B.S : Je leur ai moi-même fait maintes fois ce reproche. Leur devoir était de veiller sur ce trésor comme sur la prunelle de leurs yeux. Elles n’ont pas seulement failli, par ignorance ou lâcheté, elles se sont mises au service du pouvoir pour combattre la francophonie et installer un climat de haine envers les francophones, et à travers eux envers la France comme si la Guerre d’Algérie n’était pas finie, comme si les morts étaient morts pour rien. Ils étaient des lâches et des planqués durant la guerre de libération, ils veulent aujourd’hui être les héros d’une guerre de chiens qui aboient contre le vent. Les élites arabophones ont été plus cohérentes, elles ont défendu bec et ongles la langue arabe et son patrimoine culturel lorsqu’elles ont pu sentir qu’ils étaient menacés par l’hégémonie du français et l’ouverture du pays sur le monde, conséquence de la libéralisation économique et l’avènement du pluralisme politique des années 80.
Adn-med : A qui écrit aujourd’hui un écrivain algérien d’expression française ?
B.S : Il n’écrit pour personne, il jette des bouteilles à la mer. Exception faite de Yasmina Khadra qui a un immense public en Algérie et dont la voix est écoutée, et Kamel Daoud qui a conquis une place de choix dans le débat national en France, en tant que citoyen français et journaliste dans un magazine important, Le Point, les autres écrivains n’ont pas d’audience en Algérie, leurs livres ne parviennent pas au public, et ne participent donc pas au débat national, si débat il y avait. En France et en Europe, ils peuvent avoir un public mais ne participent que marginalement au débat national, parce que étrangers et parce que la littérature francophone, notamment africaine, reste un produit exotique même quand elle est validée par de grands prix (Goncourt, Renaudot, Académie française, Nobel,…). Il y a une hiérarchie en France dans le monde des arts et des lettres. La littérature maghrébine arrive à la quatrième position dans la hiérarchie, après la littérature française, la littérature européenne, la littérature occidentale.
Adn-med : Votre dernier roman Abraham, qui a reçu plusieurs distinctions, est paru en 2021. Y a-t-il un autre projet. Si oui, pourriez-vous nous en dire un mot et surtout nous informer de son éventuelle disponibilité en librairie ?
B.S : En 2022, j’ai publié chez Gallimard un petit essai sous forme d’une lettre adressée au monde sous le couvert du SG de l’ONU, ayant pour titre « Lettre d’amitié, de respect et de mise en garde aux peuples et aux nations de la terre », dans laquelle je les appelle à se rebeller et se libérer des chaînes qu’ils se sont souvent eux-mêmes mis au cou.

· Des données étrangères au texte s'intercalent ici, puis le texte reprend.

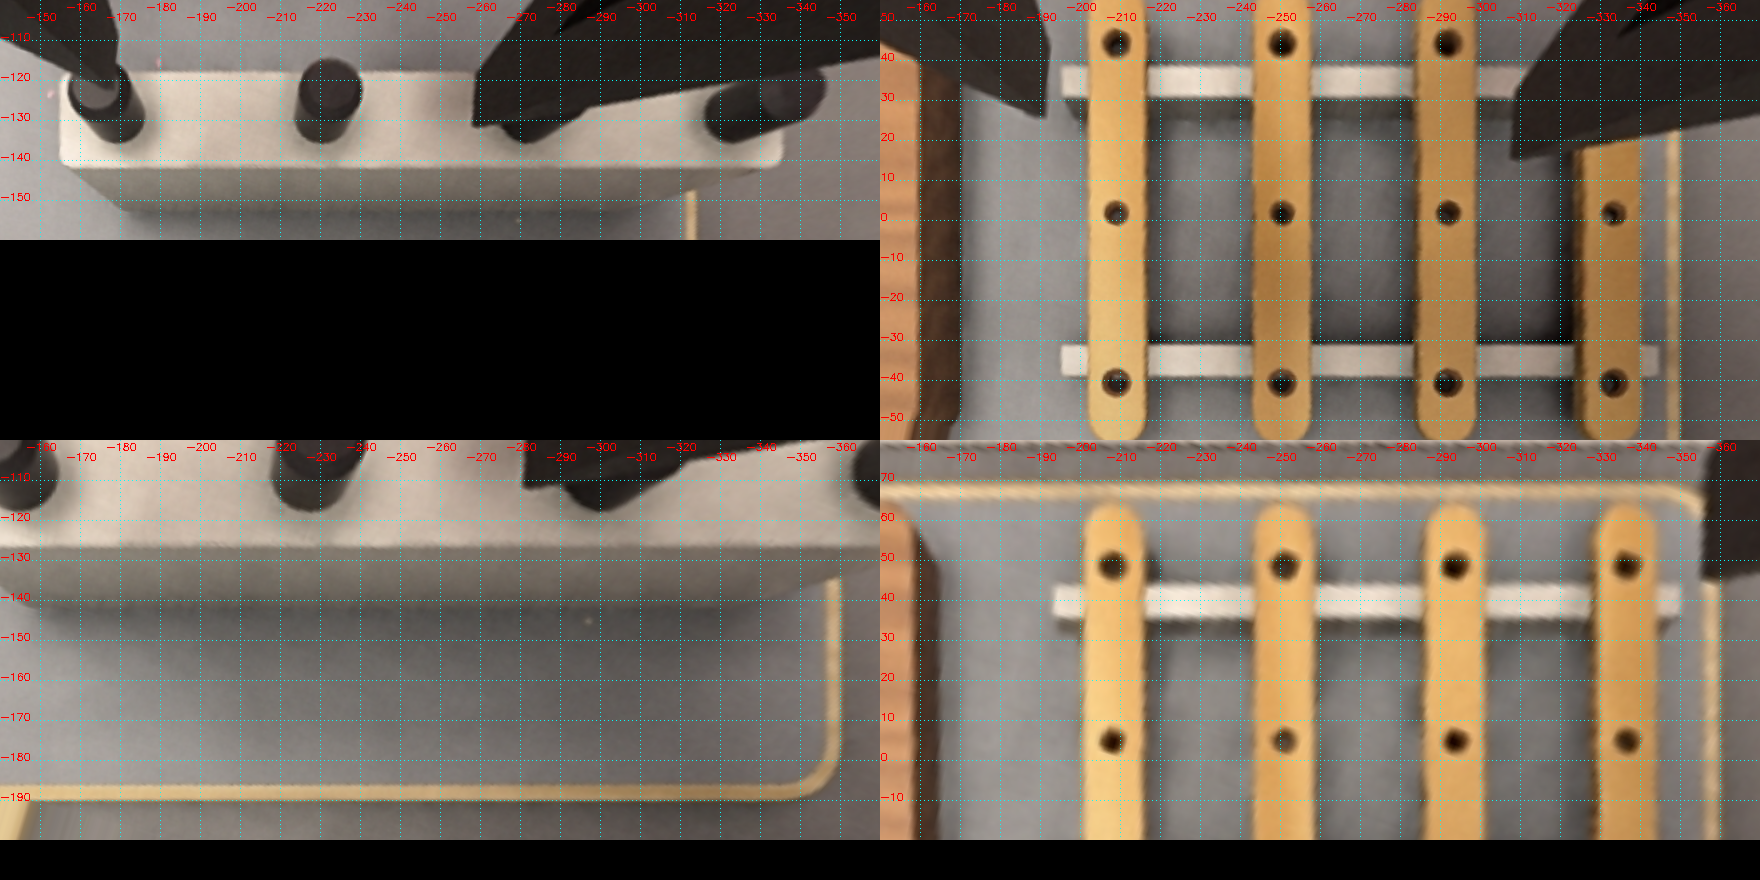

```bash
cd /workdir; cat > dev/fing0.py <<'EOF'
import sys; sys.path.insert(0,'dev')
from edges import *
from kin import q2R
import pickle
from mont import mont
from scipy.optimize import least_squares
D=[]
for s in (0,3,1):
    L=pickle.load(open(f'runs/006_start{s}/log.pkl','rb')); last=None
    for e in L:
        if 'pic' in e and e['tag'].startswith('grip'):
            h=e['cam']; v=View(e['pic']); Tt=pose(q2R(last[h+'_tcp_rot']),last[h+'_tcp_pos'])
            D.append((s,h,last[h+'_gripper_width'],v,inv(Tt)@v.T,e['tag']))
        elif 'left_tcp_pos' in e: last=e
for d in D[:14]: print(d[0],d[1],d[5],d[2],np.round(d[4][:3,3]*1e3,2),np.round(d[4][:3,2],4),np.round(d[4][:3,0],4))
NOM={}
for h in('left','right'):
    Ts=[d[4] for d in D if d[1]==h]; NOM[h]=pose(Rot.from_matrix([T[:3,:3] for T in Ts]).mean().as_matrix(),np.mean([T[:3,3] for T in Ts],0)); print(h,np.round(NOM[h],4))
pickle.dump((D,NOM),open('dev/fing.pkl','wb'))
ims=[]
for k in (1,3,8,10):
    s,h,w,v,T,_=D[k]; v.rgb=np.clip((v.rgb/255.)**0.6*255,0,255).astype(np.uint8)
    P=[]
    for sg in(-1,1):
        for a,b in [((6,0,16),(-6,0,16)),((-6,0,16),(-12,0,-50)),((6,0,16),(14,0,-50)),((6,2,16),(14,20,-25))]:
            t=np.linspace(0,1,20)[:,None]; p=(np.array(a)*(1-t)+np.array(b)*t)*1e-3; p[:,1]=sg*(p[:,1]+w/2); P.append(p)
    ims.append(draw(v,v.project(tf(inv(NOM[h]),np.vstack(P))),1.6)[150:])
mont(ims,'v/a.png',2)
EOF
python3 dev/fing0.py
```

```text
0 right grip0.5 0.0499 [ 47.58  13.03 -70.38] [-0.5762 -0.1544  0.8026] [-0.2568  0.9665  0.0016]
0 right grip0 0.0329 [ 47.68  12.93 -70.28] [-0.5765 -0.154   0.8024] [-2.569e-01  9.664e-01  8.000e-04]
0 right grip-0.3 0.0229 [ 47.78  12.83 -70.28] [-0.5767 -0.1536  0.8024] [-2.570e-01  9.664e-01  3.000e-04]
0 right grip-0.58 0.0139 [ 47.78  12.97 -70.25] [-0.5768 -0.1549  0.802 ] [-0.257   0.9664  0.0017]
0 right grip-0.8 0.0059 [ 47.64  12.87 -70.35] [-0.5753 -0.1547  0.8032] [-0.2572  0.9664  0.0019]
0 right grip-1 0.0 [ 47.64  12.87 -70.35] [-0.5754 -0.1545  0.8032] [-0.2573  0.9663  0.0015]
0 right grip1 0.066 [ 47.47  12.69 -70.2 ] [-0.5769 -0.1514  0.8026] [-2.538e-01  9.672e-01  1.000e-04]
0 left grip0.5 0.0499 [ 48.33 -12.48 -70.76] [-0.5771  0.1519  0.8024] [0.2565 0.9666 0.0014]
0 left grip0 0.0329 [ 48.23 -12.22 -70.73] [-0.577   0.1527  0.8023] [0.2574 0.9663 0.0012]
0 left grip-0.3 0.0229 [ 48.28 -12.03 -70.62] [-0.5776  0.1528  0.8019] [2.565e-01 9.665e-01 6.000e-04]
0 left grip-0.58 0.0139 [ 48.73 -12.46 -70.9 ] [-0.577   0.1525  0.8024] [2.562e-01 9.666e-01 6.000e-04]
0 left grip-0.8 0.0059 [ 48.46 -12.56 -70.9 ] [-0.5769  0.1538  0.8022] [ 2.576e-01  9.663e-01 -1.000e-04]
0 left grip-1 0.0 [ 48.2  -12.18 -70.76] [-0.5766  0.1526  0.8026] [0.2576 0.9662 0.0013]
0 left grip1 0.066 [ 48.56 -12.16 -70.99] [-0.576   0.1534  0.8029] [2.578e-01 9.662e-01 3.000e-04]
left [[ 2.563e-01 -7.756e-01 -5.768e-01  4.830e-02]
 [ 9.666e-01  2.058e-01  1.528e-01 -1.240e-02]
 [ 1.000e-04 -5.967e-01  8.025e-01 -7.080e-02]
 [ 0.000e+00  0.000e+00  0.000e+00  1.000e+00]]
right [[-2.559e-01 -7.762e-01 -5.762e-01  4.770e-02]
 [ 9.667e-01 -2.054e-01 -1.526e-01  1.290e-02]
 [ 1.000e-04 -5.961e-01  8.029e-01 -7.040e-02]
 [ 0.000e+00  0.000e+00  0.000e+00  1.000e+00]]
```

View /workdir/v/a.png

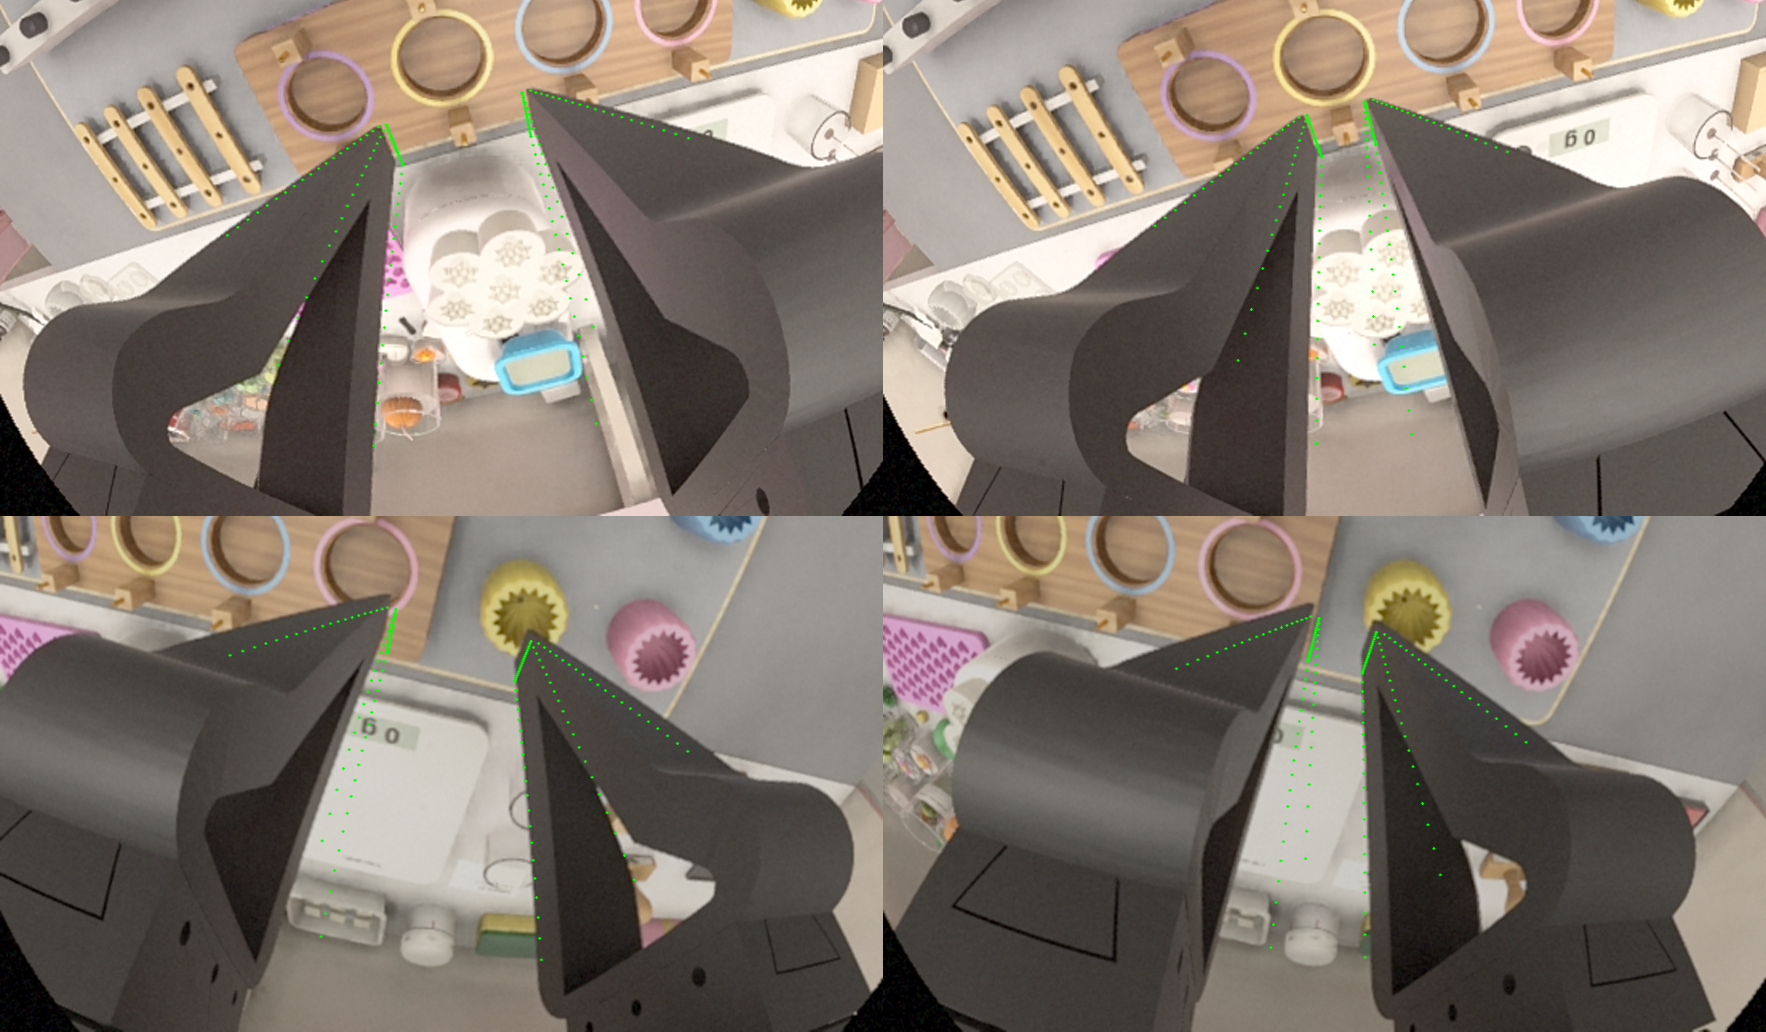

À la fin de cette année 2023, je publie deux livres : un essai aux éditions du Cerf sur le français, langue des Français et langues des Francophones, dans lequel je me questionne sur l’origine de ces langues et leur évolution possible ; et un roman chez Gallimard qui a pour titre « Vivre ». La vie n’a de signification pour l’homme qu’à l’échelle des espaces et des temps qu’il peut intellectuellement concevoir. Quel sens aurait-elle à l’échelle de l’infini de l’espace et du temps ? Quel sens aurait-elle à l’échelle subatomique où les durées de vie des particules sont infiniment infimes et les distances qui les séparent infiniment grandes. C’est à cette question, qui évidemment pose la question de Dieu, que je tente d’apporter, à travers une fiction, quelque éclairage possible.